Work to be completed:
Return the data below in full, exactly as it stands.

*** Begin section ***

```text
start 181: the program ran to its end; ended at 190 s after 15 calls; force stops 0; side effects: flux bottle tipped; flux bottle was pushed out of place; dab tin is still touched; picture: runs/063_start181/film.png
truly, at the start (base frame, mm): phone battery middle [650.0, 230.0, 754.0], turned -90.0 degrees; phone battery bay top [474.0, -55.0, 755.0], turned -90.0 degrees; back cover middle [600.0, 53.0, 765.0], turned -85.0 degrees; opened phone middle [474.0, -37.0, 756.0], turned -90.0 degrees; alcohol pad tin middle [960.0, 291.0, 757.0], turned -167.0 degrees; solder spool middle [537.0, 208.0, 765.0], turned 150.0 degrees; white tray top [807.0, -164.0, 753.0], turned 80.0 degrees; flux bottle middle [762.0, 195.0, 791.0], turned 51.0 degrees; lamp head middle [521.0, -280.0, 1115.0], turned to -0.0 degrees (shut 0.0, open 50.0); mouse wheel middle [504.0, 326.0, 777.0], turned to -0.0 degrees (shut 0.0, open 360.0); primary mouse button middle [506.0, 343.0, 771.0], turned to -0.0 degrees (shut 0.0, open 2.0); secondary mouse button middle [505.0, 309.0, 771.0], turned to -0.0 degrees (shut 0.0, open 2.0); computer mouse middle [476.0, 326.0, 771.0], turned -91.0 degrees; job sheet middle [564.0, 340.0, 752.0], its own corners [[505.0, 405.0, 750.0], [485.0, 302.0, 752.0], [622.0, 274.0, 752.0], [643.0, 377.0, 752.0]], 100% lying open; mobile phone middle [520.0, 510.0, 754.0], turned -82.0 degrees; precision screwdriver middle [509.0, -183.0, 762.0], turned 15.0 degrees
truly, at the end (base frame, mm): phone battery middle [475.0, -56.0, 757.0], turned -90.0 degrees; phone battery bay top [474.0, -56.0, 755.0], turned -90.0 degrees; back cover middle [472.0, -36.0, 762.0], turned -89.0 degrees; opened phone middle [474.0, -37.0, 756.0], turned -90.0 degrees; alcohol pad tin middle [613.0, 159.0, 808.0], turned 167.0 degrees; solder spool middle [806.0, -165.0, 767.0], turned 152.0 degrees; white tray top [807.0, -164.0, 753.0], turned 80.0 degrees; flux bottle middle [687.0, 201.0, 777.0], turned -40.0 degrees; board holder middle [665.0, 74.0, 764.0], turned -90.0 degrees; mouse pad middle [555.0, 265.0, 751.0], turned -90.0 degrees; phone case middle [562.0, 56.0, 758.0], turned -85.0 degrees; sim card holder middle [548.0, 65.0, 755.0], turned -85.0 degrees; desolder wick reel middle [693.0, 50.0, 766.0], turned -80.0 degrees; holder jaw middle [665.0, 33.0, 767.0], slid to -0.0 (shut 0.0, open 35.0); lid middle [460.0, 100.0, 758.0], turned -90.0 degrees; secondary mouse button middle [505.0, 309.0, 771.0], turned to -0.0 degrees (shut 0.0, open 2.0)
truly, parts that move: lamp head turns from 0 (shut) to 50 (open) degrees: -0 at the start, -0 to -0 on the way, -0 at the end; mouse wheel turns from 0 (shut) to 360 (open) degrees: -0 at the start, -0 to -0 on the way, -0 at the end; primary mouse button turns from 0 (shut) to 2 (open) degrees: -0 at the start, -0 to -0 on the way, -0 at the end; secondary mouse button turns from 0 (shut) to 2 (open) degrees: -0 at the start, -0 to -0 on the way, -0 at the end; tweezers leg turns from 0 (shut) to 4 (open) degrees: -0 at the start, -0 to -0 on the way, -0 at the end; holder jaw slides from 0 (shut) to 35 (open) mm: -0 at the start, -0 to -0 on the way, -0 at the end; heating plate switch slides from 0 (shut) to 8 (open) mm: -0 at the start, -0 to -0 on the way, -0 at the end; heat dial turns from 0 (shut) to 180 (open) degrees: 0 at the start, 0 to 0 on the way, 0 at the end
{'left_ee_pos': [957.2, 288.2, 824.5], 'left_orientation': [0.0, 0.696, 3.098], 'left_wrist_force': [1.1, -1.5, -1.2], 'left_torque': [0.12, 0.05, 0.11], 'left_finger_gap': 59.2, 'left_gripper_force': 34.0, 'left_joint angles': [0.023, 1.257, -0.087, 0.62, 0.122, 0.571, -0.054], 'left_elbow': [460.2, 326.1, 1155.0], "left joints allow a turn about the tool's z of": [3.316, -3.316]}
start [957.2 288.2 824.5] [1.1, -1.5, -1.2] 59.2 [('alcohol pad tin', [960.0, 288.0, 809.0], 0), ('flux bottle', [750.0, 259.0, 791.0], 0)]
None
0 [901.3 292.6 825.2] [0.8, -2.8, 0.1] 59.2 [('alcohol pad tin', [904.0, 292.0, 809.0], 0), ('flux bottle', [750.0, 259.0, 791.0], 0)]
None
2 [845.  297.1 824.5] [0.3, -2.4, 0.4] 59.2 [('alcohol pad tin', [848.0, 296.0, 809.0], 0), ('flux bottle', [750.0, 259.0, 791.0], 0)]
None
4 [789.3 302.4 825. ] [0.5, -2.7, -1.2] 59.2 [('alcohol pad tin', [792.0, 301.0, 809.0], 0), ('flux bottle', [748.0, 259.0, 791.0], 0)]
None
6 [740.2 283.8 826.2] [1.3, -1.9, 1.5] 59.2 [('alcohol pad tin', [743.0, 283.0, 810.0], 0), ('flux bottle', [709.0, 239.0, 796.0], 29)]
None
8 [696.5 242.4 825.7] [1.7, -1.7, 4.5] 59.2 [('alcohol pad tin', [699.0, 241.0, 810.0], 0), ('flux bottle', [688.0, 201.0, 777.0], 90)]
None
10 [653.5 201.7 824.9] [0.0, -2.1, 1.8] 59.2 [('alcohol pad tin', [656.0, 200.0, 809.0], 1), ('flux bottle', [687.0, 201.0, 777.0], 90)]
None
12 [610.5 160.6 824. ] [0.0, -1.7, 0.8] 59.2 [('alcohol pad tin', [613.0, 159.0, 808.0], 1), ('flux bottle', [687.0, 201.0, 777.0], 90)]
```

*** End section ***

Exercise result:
```text
start 181: the program ran to its end; ended at 190 s after 15 calls; force stops 0; side effects: flux bottle tipped; flux bottle was pushed out of place; dab tin is still touched; picture: runs/063_start181/film.png
truly, at the start (base frame, mm): phone battery middle [650.0, 230.0, 754.0], turned -90.0 degrees; phone battery bay top [474.0, -55.0, 755.0], turned -90.0 degrees; back cover middle [600.0, 53.0, 765.0], turned -85.0 degrees; opened phone middle [474.0, -37.0, 756.0], turned -90.0 degrees; alcohol pad tin middle [960.0, 291.0, 757.0], turned -167.0 degrees; solder spool middle [537.0, 208.0, 765.0], turned 150.0 degrees; white tray top [807.0, -164.0, 753.0], turned 80.0 degrees; flux bottle middle [762.0, 195.0, 791.0], turned 51.0 degrees; lamp head middle [521.0, -280.0, 1115.0], turned to -0.0 degrees (shut 0.0, open 50.0); mouse wheel middle [504.0, 326.0, 777.0], turned to -0.0 degrees (shut 0.0, open 360.0); primary mouse button middle [506.0, 343.0, 771.0], turned to -0.0 degrees (shut 0.0, open 2.0); secondary mouse button middle [505.0, 309.0, 771.0], turned to -0.0 degrees (shut 0.0, open 2.0); computer mouse middle [476.0, 326.0, 771.0], turned -91.0 degrees; job sheet middle [564.0, 340.0, 752.0], its own corners [[505.0, 405.0, 750.0], [485.0, 302.0, 752.0], [622.0, 274.0, 752.0], [643.0, 377.0, 752.0]], 100% lying open; mobile phone middle [520.0, 510.0, 754.0], turned -82.0 degrees; precision screwdriver middle [509.0, -183.0, 762.0], turned 15.0 degrees
truly, at the end (base frame, mm): phone battery middle [475.0, -56.0, 757.0], turned -90.0 degrees; phone battery bay top [474.0, -56.0, 755.0], turned -90.0 degrees; back cover middle [472.0, -36.0, 762.0], turned -89.0 degrees; opened phone middle [474.0, -37.0, 756.0], turned -90.0 degrees; alcohol pad tin middle [613.0, 159.0, 808.0], turned 167.0 degrees; solder spool middle [806.0, -165.0, 767.0], turned 152.0 degrees; white tray top [807.0, -164.0, 753.0], turned 80.0 degrees; flux bottle middle [687.0, 201.0, 777.0], turned -40.0 degrees; board holder middle [665.0, 74.0, 764.0], turned -90.0 degrees; mouse pad middle [555.0, 265.0, 751.0], turned -90.0 degrees; phone case middle [562.0, 56.0, 758.0], turned -85.0 degrees; sim card holder middle [548.0, 65.0, 755.0], turned -85.0 degrees; desolder wick reel middle [693.0, 50.0, 766.0], turned -80.0 degrees; holder jaw middle [665.0, 33.0, 767.0], slid to -0.0 (shut 0.0, open 35.0); lid middle [460.0, 100.0, 758.0], turned -90.0 degrees; secondary mouse button middle [505.0, 309.0, 771.0], turned to -0.0 degrees (shut 0.0, open 2.0)
truly, parts that move: lamp head turns from 0 (shut) to 50 (open) degrees: -0 at the start, -0 to -0 on the way, -0 at the end; mouse wheel turns from 0 (shut) to 360 (open) degrees: -0 at the start, -0 to -0 on the way, -0 at the end; primary mouse button turns from 0 (shut) to 2 (open) degrees: -0 at the start, -0 to -0 on the way, -0 at the end; secondary mouse button turns from 0 (shut) to 2 (open) degrees: -0 at the start, -0 to -0 on the way, -0 at the end; tweezers leg turns from 0 (shut) to 4 (open) degrees: -0 at the start, -0 to -0 on the way, -0 at the end; holder jaw slides from 0 (shut) to 35 (open) mm: -0 at the start, -0 to -0 on the way, -0 at the end; heating plate switch slides from 0 (shut) to 8 (open) mm: -0 at the start, -0 to -0 on the way, -0 at the end; heat dial turns from 0 (shut) to 180 (open) degrees: 0 at the start, 0 to 0 on the way, 0 at the end
{'left_ee_pos': [957.2, 288.2, 824.5], 'left_orientation': [0.0, 0.696, 3.098], 'left_wrist_force': [1.1, -1.5, -1.2], 'left_torque': [0.12, 0.05, 0.11], 'left_finger_gap': 59.2, 'left_gripper_force': 34.0, 'left_joint angles': [0.023, 1.257, -0.087, 0.62, 0.122, 0.571, -0.054], 'left_elbow': [460.2, 326.1, 1155.0], "left joints allow a turn about the tool's z of": [3.316, -3.316]}
start [957.2 288.2 824.5] [1.1, -1.5, -1.2] 59.2 [('alcohol pad tin', [960.0, 288.0, 809.0], 0), ('flux bottle', [750.0, 259.0, 791.0], 0)]
None
0 [901.3 292.6 825.2] [0.8, -2.8, 0.1] 59.2 [('alcohol pad tin', [904.0, 292.0, 809.0], 0), ('flux bottle', [750.0, 259.0, 791.0], 0)]
None
2 [845.  297.1 824.5] [0.3, -2.4, 0.4] 59.2 [('alcohol pad tin', [848.0, 296.0, 809.0], 0), ('flux bottle', [750.0, 259.0, 791.0], 0)]
None
4 [789.3 302.4 825. ] [0.5, -2.7, -1.2] 59.2 [('alcohol pad tin', [792.0, 301.0, 809.0], 0), ('flux bottle', [748.0, 259.0, 791.0], 0)]
None
6 [740.2 283.8 826.2] [1.3, -1.9, 1.5] 59.2 [('alcohol pad tin', [743.0, 283.0, 810.0], 0), ('flux bottle', [709.0, 239.0, 796.0], 29)]
None
8 [696.5 242.4 825.7] [1.7, -1.7, 4.5] 59.2 [('alcohol pad tin', [699.0, 241.0, 810.0], 0), ('flux bottle', [688.0, 201.0, 777.0], 90)]
None
10 [653.5 201.7 824.9] [0.0, -2.1, 1.8] 59.2 [('alcohol pad tin', [656.0, 200.0, 809.0], 1), ('flux bottle', [687.0, 201.0, 777.0], 90)]
None
12 [610.5 160.6 824. ] [0.0, -1.7, 0.8] 59.2 [('alcohol pad tin', [613.0, 159.0, 808.0], 1), ('flux bottle', [687.0, 201.0, 777.0], 90)]
```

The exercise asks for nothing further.